Si la federación de Irán decidiera retirarse o fuera excluida, el apartado 6.7 del reglamento del Mundial faculta a la FIFA a decidir en forma discrecional y, entre otras medidas, a sustituir a la federación ausente por otra. El cupo de la Confederación Asiática está asignado en 8.5 plazas. En caso de mantener ese cupo, la selección mejor posicionada para ocupar la vacante sería la selección de Irak, que obtuvo el derecho a disputar el repechaje internacional —programado para el 31 de marzo— frente al ganador de la semifinal entre Bolivia y Surinam.

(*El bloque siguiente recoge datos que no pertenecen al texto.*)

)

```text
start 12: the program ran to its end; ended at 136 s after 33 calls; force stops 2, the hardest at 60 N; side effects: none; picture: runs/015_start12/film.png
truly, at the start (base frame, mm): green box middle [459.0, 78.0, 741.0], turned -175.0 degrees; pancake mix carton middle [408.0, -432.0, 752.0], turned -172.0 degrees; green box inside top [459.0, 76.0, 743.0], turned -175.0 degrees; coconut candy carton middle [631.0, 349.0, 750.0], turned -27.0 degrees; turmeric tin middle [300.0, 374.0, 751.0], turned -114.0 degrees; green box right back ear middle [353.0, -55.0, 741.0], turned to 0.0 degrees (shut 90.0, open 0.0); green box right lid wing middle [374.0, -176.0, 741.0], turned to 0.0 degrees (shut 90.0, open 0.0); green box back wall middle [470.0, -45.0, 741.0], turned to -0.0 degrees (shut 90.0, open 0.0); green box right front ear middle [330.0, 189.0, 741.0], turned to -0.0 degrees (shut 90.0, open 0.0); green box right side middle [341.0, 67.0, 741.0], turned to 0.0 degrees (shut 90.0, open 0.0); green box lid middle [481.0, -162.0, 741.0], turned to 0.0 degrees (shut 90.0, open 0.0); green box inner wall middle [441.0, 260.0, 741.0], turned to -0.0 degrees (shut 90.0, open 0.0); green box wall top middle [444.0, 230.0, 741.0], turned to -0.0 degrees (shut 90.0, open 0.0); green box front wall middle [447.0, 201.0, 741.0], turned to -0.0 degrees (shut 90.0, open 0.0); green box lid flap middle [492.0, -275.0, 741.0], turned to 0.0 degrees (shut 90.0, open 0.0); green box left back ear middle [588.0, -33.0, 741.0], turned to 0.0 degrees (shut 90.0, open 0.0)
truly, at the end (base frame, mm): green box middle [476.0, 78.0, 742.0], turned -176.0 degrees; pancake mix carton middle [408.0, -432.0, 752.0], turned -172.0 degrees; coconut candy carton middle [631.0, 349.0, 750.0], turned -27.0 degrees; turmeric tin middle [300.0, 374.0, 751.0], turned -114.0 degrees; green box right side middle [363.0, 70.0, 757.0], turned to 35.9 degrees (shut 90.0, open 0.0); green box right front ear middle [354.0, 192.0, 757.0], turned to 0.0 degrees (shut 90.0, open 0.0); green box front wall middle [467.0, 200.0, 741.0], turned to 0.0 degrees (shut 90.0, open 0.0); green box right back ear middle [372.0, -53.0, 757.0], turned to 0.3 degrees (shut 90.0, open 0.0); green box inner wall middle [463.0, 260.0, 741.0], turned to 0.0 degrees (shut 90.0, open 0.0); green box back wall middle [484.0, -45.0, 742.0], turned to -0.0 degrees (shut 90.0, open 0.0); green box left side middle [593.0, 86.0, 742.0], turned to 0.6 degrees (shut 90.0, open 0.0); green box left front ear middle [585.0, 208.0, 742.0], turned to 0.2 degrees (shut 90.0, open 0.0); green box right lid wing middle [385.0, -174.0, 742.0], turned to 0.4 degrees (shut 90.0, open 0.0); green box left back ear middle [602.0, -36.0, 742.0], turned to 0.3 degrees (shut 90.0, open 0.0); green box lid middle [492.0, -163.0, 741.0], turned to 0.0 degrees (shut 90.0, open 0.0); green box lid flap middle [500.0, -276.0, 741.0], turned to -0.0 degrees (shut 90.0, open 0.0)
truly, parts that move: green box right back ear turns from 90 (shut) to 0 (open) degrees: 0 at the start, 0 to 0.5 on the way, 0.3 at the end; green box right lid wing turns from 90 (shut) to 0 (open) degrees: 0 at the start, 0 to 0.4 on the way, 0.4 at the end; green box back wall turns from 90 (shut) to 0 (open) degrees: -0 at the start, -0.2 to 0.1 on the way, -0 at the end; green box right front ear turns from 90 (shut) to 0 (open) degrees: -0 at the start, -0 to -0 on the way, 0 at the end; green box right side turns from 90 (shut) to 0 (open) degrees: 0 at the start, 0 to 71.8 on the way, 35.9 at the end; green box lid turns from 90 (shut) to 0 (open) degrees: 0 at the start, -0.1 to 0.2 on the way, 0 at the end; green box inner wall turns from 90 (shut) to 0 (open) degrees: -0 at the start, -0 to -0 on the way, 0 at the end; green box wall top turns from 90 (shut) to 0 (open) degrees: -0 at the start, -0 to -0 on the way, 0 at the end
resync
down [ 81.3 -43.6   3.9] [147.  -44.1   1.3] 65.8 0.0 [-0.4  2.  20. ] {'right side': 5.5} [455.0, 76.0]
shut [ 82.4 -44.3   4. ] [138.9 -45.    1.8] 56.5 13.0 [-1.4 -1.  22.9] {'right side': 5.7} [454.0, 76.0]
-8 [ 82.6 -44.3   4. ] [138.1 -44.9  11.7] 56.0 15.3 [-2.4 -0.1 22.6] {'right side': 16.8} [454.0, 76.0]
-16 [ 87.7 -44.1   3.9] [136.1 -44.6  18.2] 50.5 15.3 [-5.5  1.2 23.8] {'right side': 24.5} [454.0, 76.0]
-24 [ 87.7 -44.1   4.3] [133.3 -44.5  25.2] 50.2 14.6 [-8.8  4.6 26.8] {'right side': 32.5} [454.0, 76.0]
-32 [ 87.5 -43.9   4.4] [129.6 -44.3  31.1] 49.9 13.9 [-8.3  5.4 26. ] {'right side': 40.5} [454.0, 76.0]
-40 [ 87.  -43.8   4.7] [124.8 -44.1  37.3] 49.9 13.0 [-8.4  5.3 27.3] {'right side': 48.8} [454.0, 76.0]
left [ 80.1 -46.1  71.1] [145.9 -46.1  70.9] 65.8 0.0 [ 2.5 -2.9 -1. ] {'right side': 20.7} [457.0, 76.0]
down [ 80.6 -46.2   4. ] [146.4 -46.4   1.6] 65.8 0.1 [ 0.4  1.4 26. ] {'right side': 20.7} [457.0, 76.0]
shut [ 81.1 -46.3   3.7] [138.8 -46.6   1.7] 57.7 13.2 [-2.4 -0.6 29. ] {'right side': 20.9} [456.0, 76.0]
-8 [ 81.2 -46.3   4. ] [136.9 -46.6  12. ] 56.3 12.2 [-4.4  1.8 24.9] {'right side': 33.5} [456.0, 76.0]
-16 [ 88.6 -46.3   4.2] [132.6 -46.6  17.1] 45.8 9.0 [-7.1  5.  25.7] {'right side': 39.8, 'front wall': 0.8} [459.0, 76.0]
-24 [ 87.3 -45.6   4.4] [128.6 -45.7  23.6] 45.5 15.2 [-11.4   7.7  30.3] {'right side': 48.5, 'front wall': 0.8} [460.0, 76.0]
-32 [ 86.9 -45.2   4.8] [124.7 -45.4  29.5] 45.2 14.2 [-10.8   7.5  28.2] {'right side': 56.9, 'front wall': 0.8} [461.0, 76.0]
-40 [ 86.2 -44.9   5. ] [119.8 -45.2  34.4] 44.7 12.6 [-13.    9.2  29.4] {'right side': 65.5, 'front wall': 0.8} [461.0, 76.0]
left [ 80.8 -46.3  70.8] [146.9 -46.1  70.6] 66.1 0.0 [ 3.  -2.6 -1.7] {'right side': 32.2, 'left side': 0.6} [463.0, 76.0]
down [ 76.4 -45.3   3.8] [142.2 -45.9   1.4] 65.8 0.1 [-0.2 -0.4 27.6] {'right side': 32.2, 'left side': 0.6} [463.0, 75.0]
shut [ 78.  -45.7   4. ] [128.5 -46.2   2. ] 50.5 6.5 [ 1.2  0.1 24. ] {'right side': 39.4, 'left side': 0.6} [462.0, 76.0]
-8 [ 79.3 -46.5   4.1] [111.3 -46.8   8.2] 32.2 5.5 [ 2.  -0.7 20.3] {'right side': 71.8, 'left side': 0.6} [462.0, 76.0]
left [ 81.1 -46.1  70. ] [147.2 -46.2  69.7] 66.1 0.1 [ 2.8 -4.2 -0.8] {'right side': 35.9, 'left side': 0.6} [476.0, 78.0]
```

Otra opción directa dentro de la zona asiática sería Emiratos Árabes Unidos, que cayó ante Irak en el ‘play-off’ regional.

Implicancias deportivas y diplomáticas

La eventual baja de Irán del Mundial 2026 no sería solo un problema deportivo —la ausencia de un clasificado modifica la parrilla competitiva y la logística del torneo— sino también un símbolo de la penetración de conflictos geopolíticos en el ámbito deportivo. La FIFA deberá arbitrar entre normas, plazos y presiones políticas; mientras, las confederaciones y las selecciones en lista de espera observan con atención cómo se resuelve un dilema que combina seguridad, diplomacia y el derecho de los futbolistas a competir.

La resolución final dependerá de decisiones a varios niveles: la federación iraní, la administración estadounidense en materia de visados y la FIFA en su rol organizador. En las próximas semanas se conocerá si el Grupo G del Mundial perderá a sus Leones de Persia o si algún elenco, con Irak y Emiratos Árabes Unidos como principales candidatos, ocupará su lugar.